= International reactions to the Islamic State =

The International reactions to ISIL has widely been condemnation and declaration as a terrorist group, however, there have been pockets of support for the group shown in opinion polling in July 2014 conducted at the request of the Russian state news agency Rossiya Segodnya by ICM Research in the United Kingdom, France, and Germany. Further support arises from factions of Al Qaeda, and other radical elements both inside and out of governments.

==International reactions==
===Europe===
====Germany====

Germany launched on August 15, 2014 relief flights into Iraq. Four Bundeswehr aircraft brought 36 tonnes of medical supplies and food according to Erbil . So-called defensive armaments were not on board in the first transport. The Federal Government had in principle agreed to provide Unimog vehicles, vests or helmets. German Chancellor Angela Merkel was initially reluctant to German arms shipments to Kurdish units or the government army. She made clear, however, that this must be an option. [187] At European level, the foreign ministers' meeting on August 15 in Brussels, with the participation of Frank-Walter Steinmeier paved the way in this direction. [188] On the 20th August precipitated the Federal Government a policy decision that one Islamic State if necessary the struggle of the Kurds in northern Iraq against the Jihadist Group - with the participation of the Bundestag -.'ll also assist with weapons [189] the end of August 2014, the Federal Government decided to supply grenades, assault rifles and ammunition, and support the Iraqi Kurds. [190] In mid-August 2014, several major cities such as Hannover [191] and Frankfurt [192] hosted demonstrations against the Islamic State.

===Muslim world===

Worldwide, Muslims distanced from IS. In June 2014, stated Organization of Islamic Cooperation, that the practices of the IS had nothing to do with Islam. [193] In August 2014, the Council of the Organization of Islamic scholars was in Indonesia for " haram "(forbidden) states. [194] The Supreme Mufti of Saudi Arabia Abd al-Aziz bin Abdullah Al al-Sheikh noted that the IS with its crimes in the Middle East would violate Islamic principles and teachings, and described him as "enemy number one" of Islam. [ 195] The Egyptian Grand Mufti Schawki Ibrahim Allam marked the IS as a threat to Islam and the Muslims, because he would destroy and corrupt the image of Islam, [196] saying IS the right from, call themselves "Islamic State", and urged the media you to designate IS only as "Al-Qaeda separatists in Iraq and Syria". [197] The Central Council of Muslims in Germany said the expulsion of Christians is against Islam. [198] The Islamic Religious Community in Austria verlautbarte that IS not have the right to represent the Muslim faith. [199] The Turkish culture community in Austria gave the IS against the abuse of Islam. [200] The Islamic Society of North America (Islamic Society of North America) condemned the attacks of IS as "un-Islamic". [201] The Gulf Cooperation Council condemned the end of August the atrocities of all those who accept Islam as an excuse to murder and distribution . [202] In early September enacted UK's leading imams a fatwa prohibiting Muslims who poisoned ideology to support the IS: IS is a heretical extremist organization, and it is religiously forbidden (haram) to support them or to join it.

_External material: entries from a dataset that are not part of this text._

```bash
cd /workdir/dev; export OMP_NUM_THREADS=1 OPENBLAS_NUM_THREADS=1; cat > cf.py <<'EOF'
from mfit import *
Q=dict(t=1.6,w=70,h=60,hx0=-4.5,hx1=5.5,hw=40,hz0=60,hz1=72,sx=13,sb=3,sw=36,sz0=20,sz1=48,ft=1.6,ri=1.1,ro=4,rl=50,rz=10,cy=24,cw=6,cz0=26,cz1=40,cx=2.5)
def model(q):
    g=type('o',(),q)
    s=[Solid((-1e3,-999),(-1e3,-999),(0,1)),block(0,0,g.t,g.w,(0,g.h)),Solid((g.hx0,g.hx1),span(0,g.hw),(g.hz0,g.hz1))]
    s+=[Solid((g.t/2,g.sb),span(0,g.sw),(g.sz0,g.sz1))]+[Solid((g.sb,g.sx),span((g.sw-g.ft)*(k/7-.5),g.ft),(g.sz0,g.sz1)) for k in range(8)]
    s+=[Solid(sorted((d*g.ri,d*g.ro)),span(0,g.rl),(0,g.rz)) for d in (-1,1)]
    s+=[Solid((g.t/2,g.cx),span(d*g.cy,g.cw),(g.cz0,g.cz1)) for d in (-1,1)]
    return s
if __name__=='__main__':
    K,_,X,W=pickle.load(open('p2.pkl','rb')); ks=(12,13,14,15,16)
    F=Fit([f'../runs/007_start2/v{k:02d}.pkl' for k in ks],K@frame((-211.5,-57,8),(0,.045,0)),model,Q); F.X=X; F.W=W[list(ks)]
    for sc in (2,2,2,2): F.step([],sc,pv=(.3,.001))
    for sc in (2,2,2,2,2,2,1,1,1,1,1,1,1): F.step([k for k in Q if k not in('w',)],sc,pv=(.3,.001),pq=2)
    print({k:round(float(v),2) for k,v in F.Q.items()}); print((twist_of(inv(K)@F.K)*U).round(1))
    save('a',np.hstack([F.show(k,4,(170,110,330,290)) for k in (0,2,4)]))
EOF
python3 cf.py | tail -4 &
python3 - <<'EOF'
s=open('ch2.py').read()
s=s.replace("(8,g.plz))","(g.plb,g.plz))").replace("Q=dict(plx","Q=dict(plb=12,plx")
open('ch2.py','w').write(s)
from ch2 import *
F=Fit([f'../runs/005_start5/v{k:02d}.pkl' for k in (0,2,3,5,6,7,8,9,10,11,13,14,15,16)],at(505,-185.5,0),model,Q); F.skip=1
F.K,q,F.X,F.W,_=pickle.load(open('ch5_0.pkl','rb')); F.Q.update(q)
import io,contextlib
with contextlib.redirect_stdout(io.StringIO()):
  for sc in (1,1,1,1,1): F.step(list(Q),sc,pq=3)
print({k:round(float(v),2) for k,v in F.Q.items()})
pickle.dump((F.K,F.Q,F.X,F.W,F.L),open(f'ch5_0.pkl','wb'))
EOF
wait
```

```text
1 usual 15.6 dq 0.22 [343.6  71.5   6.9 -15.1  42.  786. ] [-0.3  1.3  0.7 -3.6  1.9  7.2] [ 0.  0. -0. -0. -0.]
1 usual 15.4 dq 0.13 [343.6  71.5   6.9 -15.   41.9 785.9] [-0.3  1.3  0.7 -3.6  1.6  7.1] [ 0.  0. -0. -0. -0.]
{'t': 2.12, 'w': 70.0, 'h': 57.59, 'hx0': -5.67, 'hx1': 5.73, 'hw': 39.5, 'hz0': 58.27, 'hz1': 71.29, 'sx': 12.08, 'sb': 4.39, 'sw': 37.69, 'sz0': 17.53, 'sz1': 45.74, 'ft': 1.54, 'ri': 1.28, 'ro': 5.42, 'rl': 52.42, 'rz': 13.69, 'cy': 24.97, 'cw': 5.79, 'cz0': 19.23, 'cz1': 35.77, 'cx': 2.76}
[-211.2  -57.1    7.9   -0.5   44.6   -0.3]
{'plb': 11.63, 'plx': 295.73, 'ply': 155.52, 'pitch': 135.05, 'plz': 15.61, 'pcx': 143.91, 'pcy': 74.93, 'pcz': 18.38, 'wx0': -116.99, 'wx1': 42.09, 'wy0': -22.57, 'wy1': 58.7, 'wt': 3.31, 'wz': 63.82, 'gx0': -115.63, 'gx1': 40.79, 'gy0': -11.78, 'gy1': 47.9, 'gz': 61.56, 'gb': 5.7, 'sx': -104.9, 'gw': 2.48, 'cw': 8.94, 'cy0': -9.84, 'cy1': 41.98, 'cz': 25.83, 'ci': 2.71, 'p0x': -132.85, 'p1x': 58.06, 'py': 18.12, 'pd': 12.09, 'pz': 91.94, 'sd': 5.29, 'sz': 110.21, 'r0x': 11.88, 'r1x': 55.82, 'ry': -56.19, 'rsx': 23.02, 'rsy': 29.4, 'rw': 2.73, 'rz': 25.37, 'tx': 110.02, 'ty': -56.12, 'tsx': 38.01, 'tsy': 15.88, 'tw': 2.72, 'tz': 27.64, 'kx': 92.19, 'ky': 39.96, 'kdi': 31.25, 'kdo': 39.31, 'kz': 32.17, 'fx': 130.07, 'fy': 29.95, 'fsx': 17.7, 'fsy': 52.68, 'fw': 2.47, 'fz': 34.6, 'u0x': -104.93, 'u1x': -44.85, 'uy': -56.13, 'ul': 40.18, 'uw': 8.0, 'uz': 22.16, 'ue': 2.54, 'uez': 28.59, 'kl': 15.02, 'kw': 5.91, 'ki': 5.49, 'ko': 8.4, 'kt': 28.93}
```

Furthermore, it is a duty for British Muslims, this poisonous ideology actively oppose, especially when it is used in the UK. [203] [204] [205]

Away from these official statements presented Muslim intellectuals in the Saudi and other Arab societies not inconsiderable sympathy for ideology and terror of the IS fixed. [206] The Nigerian -sunnitische terrorist organization Boko Haram says the IS support. [207]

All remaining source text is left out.